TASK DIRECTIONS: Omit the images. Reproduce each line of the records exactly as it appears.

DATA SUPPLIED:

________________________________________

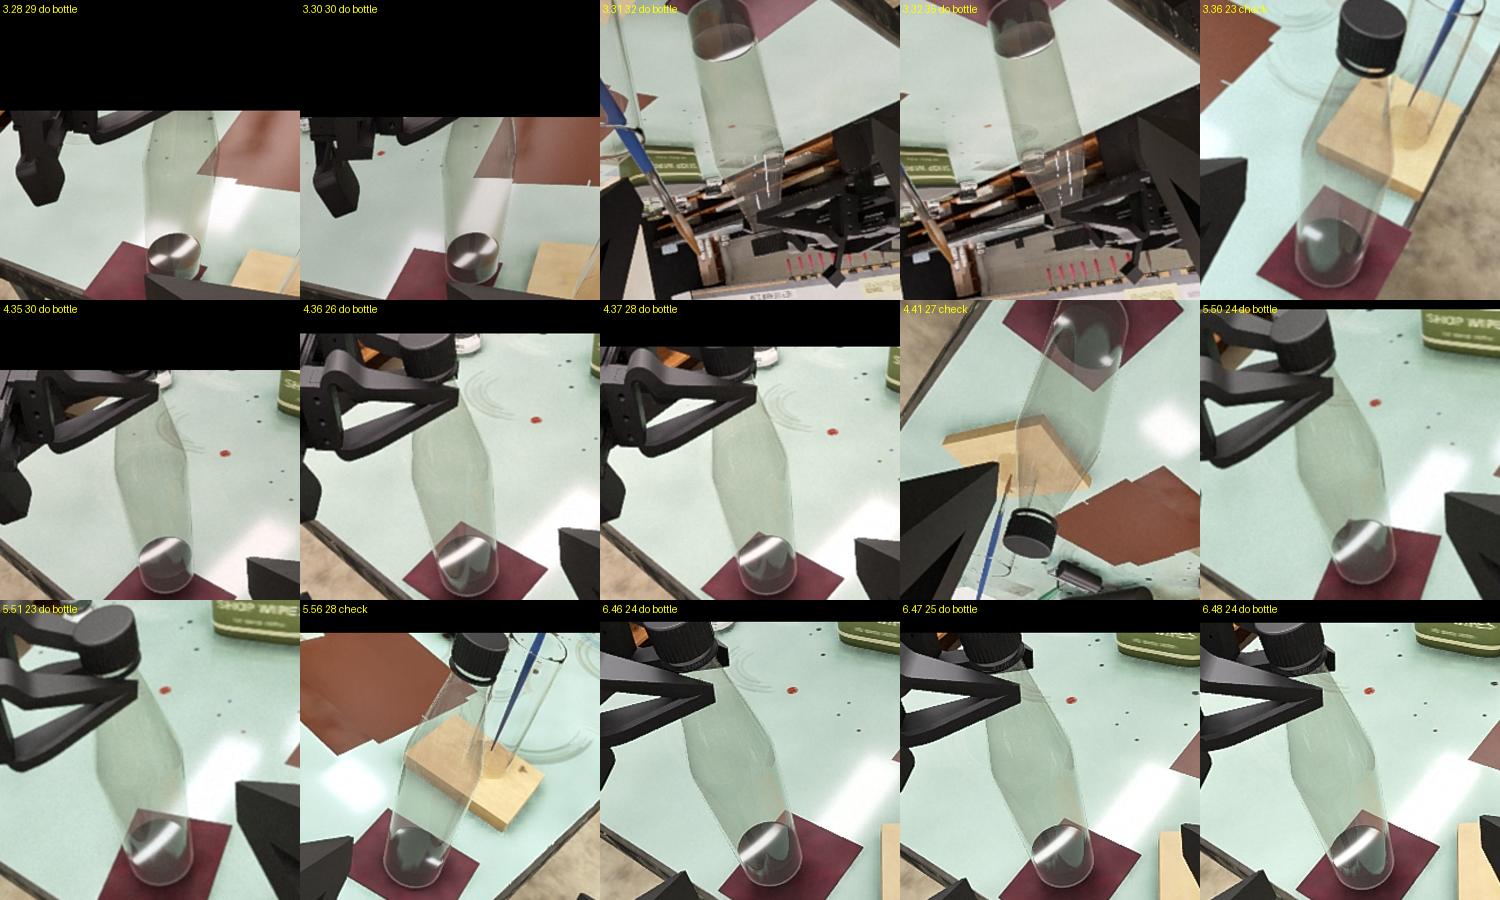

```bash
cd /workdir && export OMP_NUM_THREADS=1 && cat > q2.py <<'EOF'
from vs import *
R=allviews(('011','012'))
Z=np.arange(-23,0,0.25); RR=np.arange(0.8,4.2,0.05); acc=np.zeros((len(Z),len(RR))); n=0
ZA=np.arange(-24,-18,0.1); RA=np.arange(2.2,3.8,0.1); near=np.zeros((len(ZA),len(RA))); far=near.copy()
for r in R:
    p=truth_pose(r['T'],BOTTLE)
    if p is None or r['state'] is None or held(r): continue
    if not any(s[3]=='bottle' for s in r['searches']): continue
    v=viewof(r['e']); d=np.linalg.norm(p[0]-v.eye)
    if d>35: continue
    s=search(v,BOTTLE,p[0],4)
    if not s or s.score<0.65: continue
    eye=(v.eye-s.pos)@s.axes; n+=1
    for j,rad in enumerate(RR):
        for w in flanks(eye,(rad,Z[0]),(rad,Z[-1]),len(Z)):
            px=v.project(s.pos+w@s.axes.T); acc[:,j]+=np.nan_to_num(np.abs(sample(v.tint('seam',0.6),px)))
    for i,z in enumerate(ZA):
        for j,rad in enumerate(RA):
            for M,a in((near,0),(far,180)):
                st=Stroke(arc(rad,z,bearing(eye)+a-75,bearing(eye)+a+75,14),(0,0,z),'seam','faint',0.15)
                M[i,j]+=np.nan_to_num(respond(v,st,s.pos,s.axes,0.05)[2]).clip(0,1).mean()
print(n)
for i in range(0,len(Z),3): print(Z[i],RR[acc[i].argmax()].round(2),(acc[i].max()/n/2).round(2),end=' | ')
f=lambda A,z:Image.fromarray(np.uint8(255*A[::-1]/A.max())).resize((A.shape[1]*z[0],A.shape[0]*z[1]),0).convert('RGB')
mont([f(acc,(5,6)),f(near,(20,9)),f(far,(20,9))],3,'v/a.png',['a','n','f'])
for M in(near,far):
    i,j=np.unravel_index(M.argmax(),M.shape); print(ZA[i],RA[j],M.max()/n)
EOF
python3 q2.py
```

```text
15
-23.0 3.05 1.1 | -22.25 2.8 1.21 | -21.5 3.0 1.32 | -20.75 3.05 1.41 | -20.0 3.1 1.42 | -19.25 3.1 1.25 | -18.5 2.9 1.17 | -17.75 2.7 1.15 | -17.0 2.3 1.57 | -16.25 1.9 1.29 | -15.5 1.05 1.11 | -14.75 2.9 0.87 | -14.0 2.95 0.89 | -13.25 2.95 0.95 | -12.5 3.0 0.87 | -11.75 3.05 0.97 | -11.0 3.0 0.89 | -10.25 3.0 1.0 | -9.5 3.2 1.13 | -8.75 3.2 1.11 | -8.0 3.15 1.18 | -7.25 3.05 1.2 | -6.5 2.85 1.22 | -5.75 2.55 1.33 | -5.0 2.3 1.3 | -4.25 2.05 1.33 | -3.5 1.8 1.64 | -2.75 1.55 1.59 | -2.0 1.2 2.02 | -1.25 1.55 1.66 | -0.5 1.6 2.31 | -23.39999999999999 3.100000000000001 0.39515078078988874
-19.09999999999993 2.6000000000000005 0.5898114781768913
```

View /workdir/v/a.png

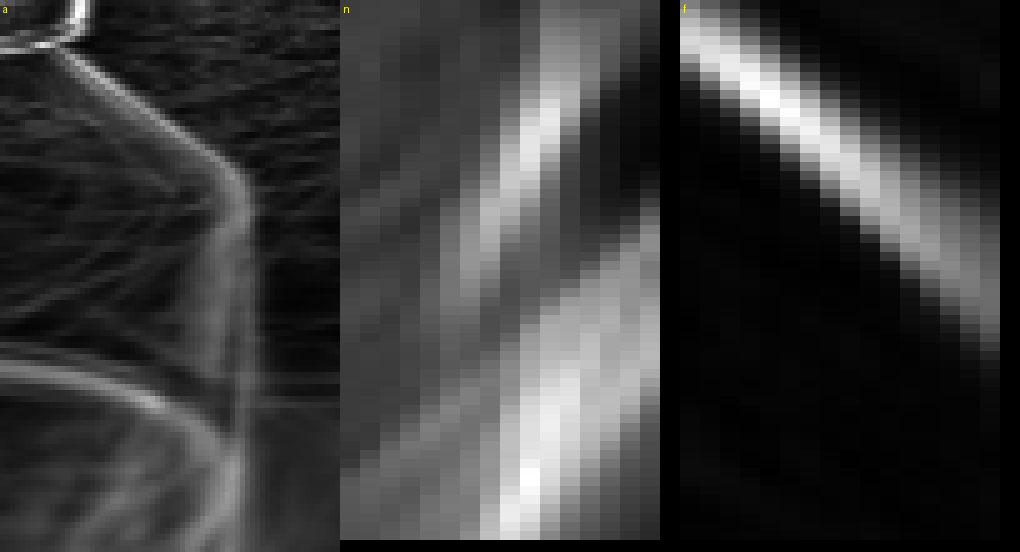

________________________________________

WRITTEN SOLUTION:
```bash
cd /workdir && export OMP_NUM_THREADS=1 && cat > q2.py <<'EOF'
from vs import *
R=allviews(('011','012'))
Z=np.arange(-23,0,0.25); RR=np.arange(0.8,4.2,0.05); acc=np.zeros((len(Z),len(RR))); n=0
ZA=np.arange(-24,-18,0.1); RA=np.arange(2.2,3.8,0.1); near=np.zeros((len(ZA),len(RA))); far=near.copy()
for r in R:
    p=truth_pose(r['T'],BOTTLE)
    if p is None or r['state'] is None or held(r): continue
    if not any(s[3]=='bottle' for s in r['searches']): continue
    v=viewof(r['e']); d=np.linalg.norm(p[0]-v.eye)
    if d>35: continue
    s=search(v,BOTTLE,p[0],4)
    if not s or s.score<0.65: continue
    eye=(v.eye-s.pos)@s.axes; n+=1
    for j,rad in enumerate(RR):
        for w in flanks(eye,(rad,Z[0]),(rad,Z[-1]),len(Z)):
            px=v.project(s.pos+w@s.axes.T); acc[:,j]+=np.nan_to_num(np.abs(sample(v.tint('seam',0.6),px)))
    for i,z in enumerate(ZA):
        for j,rad in enumerate(RA):
            for M,a in((near,0),(far,180)):
                st=Stroke(arc(rad,z,bearing(eye)+a-75,bearing(eye)+a+75,14),(0,0,z),'seam','faint',0.15)
                M[i,j]+=np.nan_to_num(respond(v,st,s.pos,s.axes,0.05)[2]).clip(0,1).mean()
print(n)
for i in range(0,len(Z),3): print(Z[i],RR[acc[i].argmax()].round(2),(acc[i].max()/n/2).round(2),end=' | ')
f=lambda A,z:Image.fromarray(np.uint8(255*A[::-1]/A.max())).resize((A.shape[1]*z[0],A.shape[0]*z[1]),0).convert('RGB')
mont([f(acc,(5,6)),f(near,(20,9)),f(far,(20,9))],3,'v/a.png',['a','n','f'])
for M in(near,far):
    i,j=np.unravel_index(M.argmax(),M.shape); print(ZA[i],RA[j],M.max()/n)
EOF
python3 q2.py
```

```text
15
-23.0 3.05 1.1 | -22.25 2.8 1.21 | -21.5 3.0 1.32 | -20.75 3.05 1.41 | -20.0 3.1 1.42 | -19.25 3.1 1.25 | -18.5 2.9 1.17 | -17.75 2.7 1.15 | -17.0 2.3 1.57 | -16.25 1.9 1.29 | -15.5 1.05 1.11 | -14.75 2.9 0.87 | -14.0 2.95 0.89 | -13.25 2.95 0.95 | -12.5 3.0 0.87 | -11.75 3.05 0.97 | -11.0 3.0 0.89 | -10.25 3.0 1.0 | -9.5 3.2 1.13 | -8.75 3.2 1.11 | -8.0 3.15 1.18 | -7.25 3.05 1.2 | -6.5 2.85 1.22 | -5.75 2.55 1.33 | -5.0 2.3 1.3 | -4.25 2.05 1.33 | -3.5 1.8 1.64 | -2.75 1.55 1.59 | -2.0 1.2 2.02 | -1.25 1.55 1.66 | -0.5 1.6 2.31 | -23.39999999999999 3.100000000000001 0.39515078078988874
-19.09999999999993 2.6000000000000005 0.5898114781768913
```

View /workdir/v/a.png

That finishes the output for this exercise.